More Christmas ads that connect

This may be a year unlike any other, but the holiday season is still busy in terms of advertising. Once again this year, The Message has partnered with Toronto-based neuromarketing data and research company Brainsights to understand how Canadians respond to holiday ads from around the world. 

Brainsights doesn’t ask people how they feel about an ad, instead measuring their subconscious reactions. Its brain wave measurement technology records consumer attention, emotional connection and memory encoding every two milliseconds. It averages responses from all consumers studied for any given ad in order to understand how it performs.

The resulting “Emotional Strength” score is the peak emotional connection a spot reaches across consumers. Brainsights provided us with scorecards on a series of international holiday ads, based on how strongly they connect.

Below, Brainsights founder and CEO Kevin Keane provides the results of the second wave (see the first wave here), using a percentile ranking system.* According to Keane, Brainsights’ analysis on this second batch of creative uncovered the power of escape and imagination, even in isolation (Apple, Burberry), as well as the powerful pull of nostalgia (McDonald’s) and familiar comforts (Plenty).

The use of music is particularly on point in many of these ads, said Keane.
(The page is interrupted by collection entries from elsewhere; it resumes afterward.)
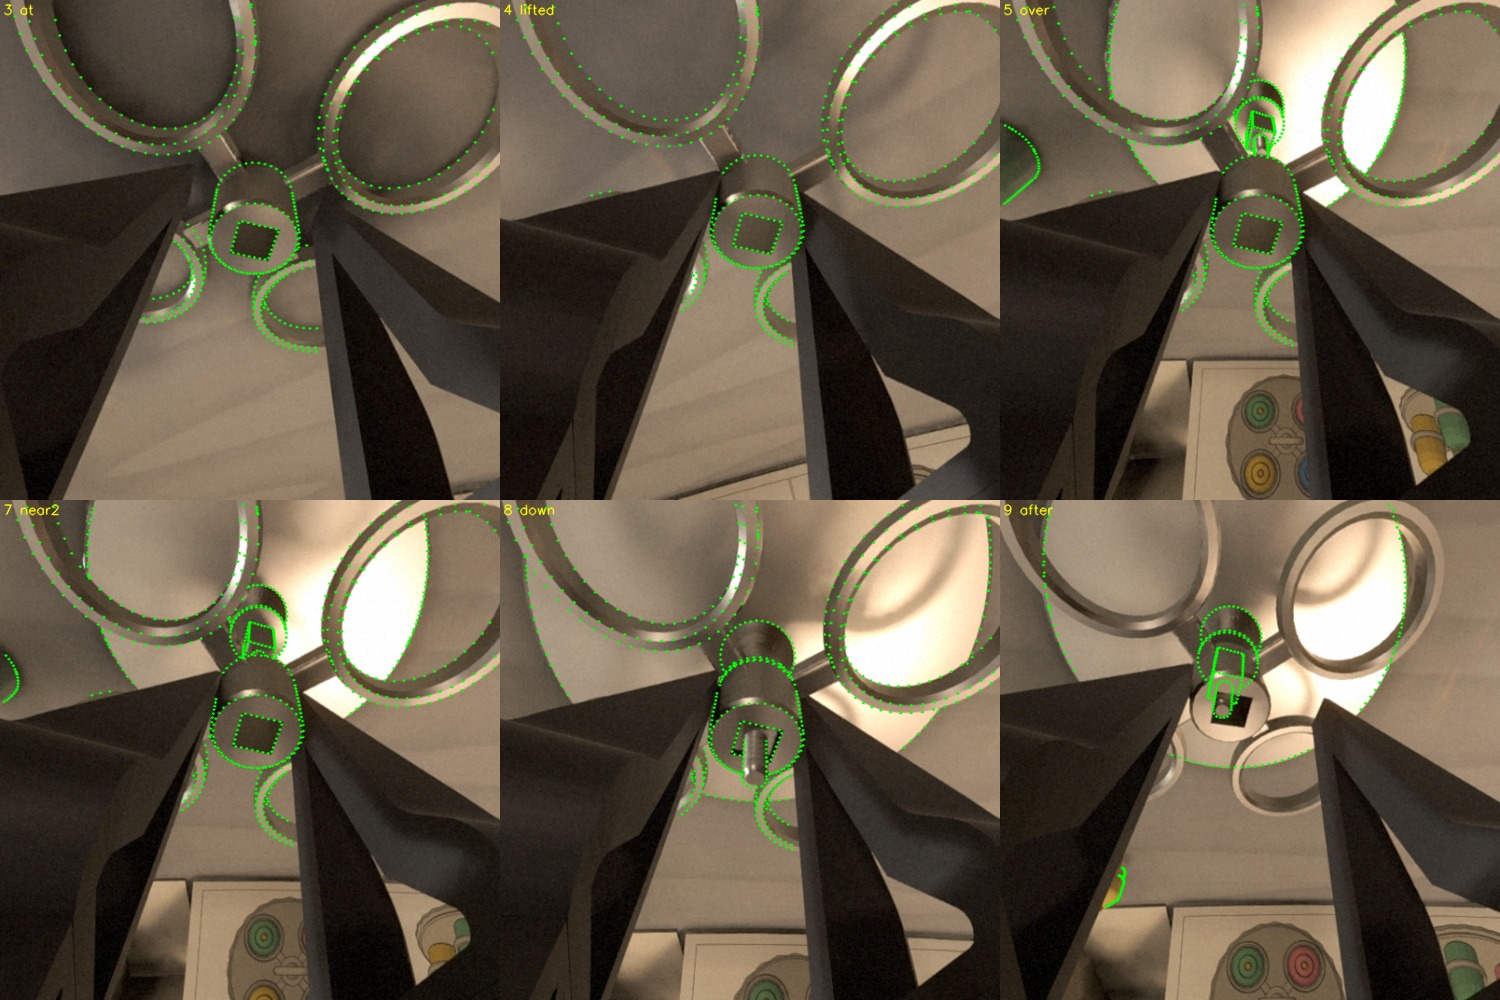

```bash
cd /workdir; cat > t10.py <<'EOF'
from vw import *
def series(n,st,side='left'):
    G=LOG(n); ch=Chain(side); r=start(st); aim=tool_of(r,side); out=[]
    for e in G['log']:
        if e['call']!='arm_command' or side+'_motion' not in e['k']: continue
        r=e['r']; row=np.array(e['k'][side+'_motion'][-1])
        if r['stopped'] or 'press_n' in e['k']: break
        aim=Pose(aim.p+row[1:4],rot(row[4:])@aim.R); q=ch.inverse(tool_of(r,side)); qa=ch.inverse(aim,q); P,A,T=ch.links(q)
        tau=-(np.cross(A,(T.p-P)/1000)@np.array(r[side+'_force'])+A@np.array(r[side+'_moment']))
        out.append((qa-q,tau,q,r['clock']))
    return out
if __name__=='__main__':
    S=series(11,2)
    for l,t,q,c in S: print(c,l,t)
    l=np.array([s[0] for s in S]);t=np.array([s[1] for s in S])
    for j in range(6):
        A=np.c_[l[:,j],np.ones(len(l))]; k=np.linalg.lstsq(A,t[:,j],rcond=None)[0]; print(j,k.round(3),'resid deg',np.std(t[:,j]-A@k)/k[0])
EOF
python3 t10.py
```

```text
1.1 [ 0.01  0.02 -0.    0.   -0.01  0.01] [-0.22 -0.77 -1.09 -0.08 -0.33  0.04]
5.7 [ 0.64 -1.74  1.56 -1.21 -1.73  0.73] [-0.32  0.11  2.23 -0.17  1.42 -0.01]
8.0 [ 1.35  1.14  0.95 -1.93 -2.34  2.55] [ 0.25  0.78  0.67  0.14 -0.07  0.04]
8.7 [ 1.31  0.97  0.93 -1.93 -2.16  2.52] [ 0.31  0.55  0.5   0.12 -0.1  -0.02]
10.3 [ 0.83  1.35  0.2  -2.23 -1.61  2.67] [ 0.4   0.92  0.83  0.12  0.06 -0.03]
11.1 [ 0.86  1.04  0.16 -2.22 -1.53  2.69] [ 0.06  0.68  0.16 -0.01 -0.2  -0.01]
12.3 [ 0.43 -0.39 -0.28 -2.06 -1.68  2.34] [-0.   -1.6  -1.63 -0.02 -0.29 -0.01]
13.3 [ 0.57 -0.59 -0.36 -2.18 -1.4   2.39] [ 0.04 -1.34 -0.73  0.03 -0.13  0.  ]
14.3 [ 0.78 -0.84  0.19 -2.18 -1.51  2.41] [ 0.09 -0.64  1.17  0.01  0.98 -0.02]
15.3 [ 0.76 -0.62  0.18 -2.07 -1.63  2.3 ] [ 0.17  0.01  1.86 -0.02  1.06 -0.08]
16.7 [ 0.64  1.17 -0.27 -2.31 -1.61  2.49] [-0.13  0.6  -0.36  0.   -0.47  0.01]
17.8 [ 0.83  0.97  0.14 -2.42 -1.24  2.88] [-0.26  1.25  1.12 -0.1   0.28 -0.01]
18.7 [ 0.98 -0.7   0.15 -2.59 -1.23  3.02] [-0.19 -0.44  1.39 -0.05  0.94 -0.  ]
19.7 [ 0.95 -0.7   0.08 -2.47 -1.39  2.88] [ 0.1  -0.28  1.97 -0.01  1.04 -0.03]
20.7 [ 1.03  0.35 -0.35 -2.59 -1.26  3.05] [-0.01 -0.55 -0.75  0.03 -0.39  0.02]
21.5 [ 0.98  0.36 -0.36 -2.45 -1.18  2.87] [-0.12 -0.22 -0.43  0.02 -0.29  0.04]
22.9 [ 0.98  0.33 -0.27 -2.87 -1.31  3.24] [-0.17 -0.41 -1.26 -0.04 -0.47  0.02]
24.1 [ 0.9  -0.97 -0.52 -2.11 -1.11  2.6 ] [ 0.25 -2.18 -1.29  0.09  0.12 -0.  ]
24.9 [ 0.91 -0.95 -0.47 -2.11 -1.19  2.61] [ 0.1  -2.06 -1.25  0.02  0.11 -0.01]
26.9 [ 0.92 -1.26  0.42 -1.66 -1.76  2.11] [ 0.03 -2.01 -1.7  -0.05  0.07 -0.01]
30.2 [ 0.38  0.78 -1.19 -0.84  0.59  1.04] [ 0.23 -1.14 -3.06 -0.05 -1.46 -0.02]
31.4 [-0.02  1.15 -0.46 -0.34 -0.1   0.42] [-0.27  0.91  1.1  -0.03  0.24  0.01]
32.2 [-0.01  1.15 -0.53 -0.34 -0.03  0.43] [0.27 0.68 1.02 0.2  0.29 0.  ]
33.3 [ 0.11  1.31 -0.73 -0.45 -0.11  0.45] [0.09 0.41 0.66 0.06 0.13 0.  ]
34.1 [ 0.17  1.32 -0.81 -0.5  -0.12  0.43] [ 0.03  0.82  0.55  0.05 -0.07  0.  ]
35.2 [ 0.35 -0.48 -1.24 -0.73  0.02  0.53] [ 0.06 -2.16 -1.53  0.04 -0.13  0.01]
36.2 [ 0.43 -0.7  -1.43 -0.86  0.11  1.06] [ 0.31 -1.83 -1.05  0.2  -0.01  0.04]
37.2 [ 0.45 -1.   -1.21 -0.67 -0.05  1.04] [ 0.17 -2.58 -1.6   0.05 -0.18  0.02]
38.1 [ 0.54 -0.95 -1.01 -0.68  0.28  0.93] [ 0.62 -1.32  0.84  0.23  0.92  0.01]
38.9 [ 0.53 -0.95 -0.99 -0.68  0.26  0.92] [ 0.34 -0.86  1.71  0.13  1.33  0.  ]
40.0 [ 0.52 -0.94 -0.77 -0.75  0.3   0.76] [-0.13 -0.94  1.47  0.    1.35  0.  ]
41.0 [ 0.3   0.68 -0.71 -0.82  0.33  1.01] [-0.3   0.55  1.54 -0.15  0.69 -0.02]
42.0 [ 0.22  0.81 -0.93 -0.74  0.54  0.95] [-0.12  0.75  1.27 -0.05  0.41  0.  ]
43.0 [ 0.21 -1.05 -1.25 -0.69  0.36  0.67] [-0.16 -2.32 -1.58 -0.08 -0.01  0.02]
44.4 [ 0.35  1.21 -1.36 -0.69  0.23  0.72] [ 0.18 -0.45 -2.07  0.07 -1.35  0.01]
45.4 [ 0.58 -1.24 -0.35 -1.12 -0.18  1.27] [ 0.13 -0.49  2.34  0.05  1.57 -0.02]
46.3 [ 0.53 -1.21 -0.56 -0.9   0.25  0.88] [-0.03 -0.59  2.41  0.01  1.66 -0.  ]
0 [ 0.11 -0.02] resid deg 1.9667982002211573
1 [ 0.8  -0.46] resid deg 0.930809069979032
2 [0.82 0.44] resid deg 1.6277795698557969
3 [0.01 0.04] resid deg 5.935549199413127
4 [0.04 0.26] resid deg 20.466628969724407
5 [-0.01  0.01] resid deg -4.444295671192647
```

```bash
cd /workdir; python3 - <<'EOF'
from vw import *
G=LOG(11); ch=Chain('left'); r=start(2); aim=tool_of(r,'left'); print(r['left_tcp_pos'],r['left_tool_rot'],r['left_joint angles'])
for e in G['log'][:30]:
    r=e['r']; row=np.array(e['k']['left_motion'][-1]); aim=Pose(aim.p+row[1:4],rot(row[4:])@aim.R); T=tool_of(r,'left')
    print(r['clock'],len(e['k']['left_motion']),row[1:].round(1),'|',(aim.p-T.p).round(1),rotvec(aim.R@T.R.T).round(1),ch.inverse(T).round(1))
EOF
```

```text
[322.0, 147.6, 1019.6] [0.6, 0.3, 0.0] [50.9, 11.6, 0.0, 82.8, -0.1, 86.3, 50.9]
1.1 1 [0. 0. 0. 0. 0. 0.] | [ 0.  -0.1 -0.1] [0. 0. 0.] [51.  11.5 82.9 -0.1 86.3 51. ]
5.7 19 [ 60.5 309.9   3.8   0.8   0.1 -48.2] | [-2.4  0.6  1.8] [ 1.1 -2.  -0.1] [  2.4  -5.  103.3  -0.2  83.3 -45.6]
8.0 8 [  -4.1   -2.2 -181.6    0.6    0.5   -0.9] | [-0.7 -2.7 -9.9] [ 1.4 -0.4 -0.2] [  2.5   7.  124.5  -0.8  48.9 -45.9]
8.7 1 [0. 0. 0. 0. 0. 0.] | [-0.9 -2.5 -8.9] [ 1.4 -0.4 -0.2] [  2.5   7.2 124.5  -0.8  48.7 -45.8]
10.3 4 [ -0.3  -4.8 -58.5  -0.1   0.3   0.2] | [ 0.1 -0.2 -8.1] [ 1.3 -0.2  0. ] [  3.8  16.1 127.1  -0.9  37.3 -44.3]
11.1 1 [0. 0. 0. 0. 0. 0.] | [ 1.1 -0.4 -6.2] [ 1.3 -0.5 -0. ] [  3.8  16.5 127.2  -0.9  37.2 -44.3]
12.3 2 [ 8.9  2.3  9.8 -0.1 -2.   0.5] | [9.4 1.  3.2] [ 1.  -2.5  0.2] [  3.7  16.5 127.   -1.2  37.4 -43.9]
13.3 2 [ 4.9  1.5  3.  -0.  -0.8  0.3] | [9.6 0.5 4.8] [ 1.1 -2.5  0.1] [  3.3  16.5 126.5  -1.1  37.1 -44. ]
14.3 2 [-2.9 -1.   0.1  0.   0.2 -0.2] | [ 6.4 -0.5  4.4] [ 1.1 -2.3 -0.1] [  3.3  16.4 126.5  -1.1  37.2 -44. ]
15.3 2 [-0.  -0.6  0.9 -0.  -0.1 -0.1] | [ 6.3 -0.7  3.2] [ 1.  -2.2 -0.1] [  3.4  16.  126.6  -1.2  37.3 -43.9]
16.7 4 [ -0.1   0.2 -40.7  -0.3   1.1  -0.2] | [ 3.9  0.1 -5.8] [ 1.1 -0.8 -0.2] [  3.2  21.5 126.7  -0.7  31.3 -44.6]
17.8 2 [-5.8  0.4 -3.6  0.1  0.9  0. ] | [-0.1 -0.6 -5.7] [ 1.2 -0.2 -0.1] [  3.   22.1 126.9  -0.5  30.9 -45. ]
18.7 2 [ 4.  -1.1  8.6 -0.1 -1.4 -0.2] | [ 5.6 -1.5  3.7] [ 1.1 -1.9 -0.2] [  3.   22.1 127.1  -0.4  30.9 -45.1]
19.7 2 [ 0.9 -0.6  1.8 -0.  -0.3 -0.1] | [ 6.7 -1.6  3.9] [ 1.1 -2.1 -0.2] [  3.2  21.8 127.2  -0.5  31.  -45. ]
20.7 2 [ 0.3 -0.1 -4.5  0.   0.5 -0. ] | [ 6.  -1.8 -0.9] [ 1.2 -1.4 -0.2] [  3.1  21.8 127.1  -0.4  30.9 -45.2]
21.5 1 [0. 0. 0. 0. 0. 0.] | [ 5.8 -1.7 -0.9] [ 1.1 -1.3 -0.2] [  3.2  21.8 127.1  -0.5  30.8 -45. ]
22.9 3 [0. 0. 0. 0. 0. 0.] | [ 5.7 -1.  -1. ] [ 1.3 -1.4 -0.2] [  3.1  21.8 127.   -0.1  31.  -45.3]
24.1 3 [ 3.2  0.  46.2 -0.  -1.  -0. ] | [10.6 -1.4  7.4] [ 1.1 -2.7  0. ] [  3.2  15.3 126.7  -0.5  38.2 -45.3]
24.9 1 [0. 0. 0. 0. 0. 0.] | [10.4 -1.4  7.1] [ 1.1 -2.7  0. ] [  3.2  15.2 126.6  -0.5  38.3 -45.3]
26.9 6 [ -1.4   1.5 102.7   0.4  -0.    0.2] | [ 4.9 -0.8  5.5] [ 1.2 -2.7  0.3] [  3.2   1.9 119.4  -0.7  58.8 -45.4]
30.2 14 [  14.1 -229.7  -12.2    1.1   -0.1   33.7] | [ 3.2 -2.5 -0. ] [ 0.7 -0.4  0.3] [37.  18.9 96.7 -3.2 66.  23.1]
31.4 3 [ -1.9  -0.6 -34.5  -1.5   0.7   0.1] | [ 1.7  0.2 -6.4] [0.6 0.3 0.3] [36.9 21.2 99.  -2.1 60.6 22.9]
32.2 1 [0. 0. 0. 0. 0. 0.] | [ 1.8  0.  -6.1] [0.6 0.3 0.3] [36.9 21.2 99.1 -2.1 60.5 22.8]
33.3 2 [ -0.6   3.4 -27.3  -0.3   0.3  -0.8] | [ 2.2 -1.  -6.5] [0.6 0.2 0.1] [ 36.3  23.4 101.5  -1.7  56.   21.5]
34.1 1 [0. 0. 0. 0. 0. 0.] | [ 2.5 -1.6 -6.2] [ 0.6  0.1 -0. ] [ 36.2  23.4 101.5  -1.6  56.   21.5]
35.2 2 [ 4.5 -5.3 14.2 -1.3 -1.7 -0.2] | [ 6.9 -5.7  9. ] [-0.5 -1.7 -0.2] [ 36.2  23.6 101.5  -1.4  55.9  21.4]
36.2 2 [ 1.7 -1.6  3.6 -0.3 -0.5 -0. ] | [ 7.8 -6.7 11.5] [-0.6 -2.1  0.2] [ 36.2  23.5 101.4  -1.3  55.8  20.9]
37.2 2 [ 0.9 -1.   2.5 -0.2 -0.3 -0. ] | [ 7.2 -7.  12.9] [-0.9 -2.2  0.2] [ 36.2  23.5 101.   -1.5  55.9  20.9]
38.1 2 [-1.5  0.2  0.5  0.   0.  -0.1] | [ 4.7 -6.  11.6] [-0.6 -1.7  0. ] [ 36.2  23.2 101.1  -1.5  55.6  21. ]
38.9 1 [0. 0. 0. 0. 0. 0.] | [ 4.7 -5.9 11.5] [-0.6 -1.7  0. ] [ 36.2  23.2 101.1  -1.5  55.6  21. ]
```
That was the case regardless of whether the music was the star itself (Apple), or a strong secondary character to set the mood, either by connecting with our childlike glee (“Forever Young” for McDonald’s), or reflecting the unavoidable pain of family get-togethers (“Love Hurts” for Plenty), or blissful escapism (“Singing in the Rain” for Burberry).

Plenty: “#XMess”

This British spot might be the funniest holiday ad released this year, with a strong focus on the many distorted faces of its main character reacting to absurd—but not altogether out of the ordinary—scenarios of holiday gatherings. It tells us that in a messy year of uncertainty, one thing remains certain: the messiness of holidays with family.

Emotional Strength Score: 99


Apple: “The Magic of Mini feat. Tierra Whack”

Tierra Whack sings in an over-sized scarf before grooving with her mini-me in this playful Apple spot for the HomePod mini. The notion that we can connect with technology in isolation and be comfortable in conversation with ourselves connects particularly strongly with Canadians this year.

Emotional Strength Score: 96


Burberry: “It’s about that fearless spirit and imagination…”

The luxury goods brand remixes Singing in the Rain set to models in Burberry gear dancing through empty streets in London’s East End as football-sized hail rains down on them. It works. The beautifully choreographed piece invites viewers to suspend belief and escape, a welcome distraction from the stress of 2020.

Emotional Strength Score: 93


McDonald’s UK: “Inner Child”

The spot pulls at the heart strings as it charts the relationship between a sweet, earnest mother and her standoffish teenaged son. McDonald’s is the antidote to his festive resistance, melting the frostiness between them and reminding us that we can let our guard down and connect with our inner child—especially this time of year.

Emotional Strength Score: 92


 And one that did not…

Samsung: “The gift for Gaming Fans”

Set to a throbbing electronic beat, this Samsung product spot does little to capitalize on the growing interest in gaming.

Emotional Strength Score: 1

 

Still to come… a final wave of holiday ad testing on the brains of Canadians, as well as a summary of what connected with Canadians this holiday season.


Methodology

*Percentile ranks of the spot’s emotional strength score. Emotional Strength is the highest level of Connection recorded in a given spot, compared to Video Connection benchmarks from Q4 2020. To date, 34 holiday ads have been tested.

More than 100 general population Adult English Canadians were brain scanned for each holiday ad from the period of Nov. 13-30. Each wore a brain wave reader (electroencephalography) to measure their levels of Attention, Emotional Connection and Encoding to Memory.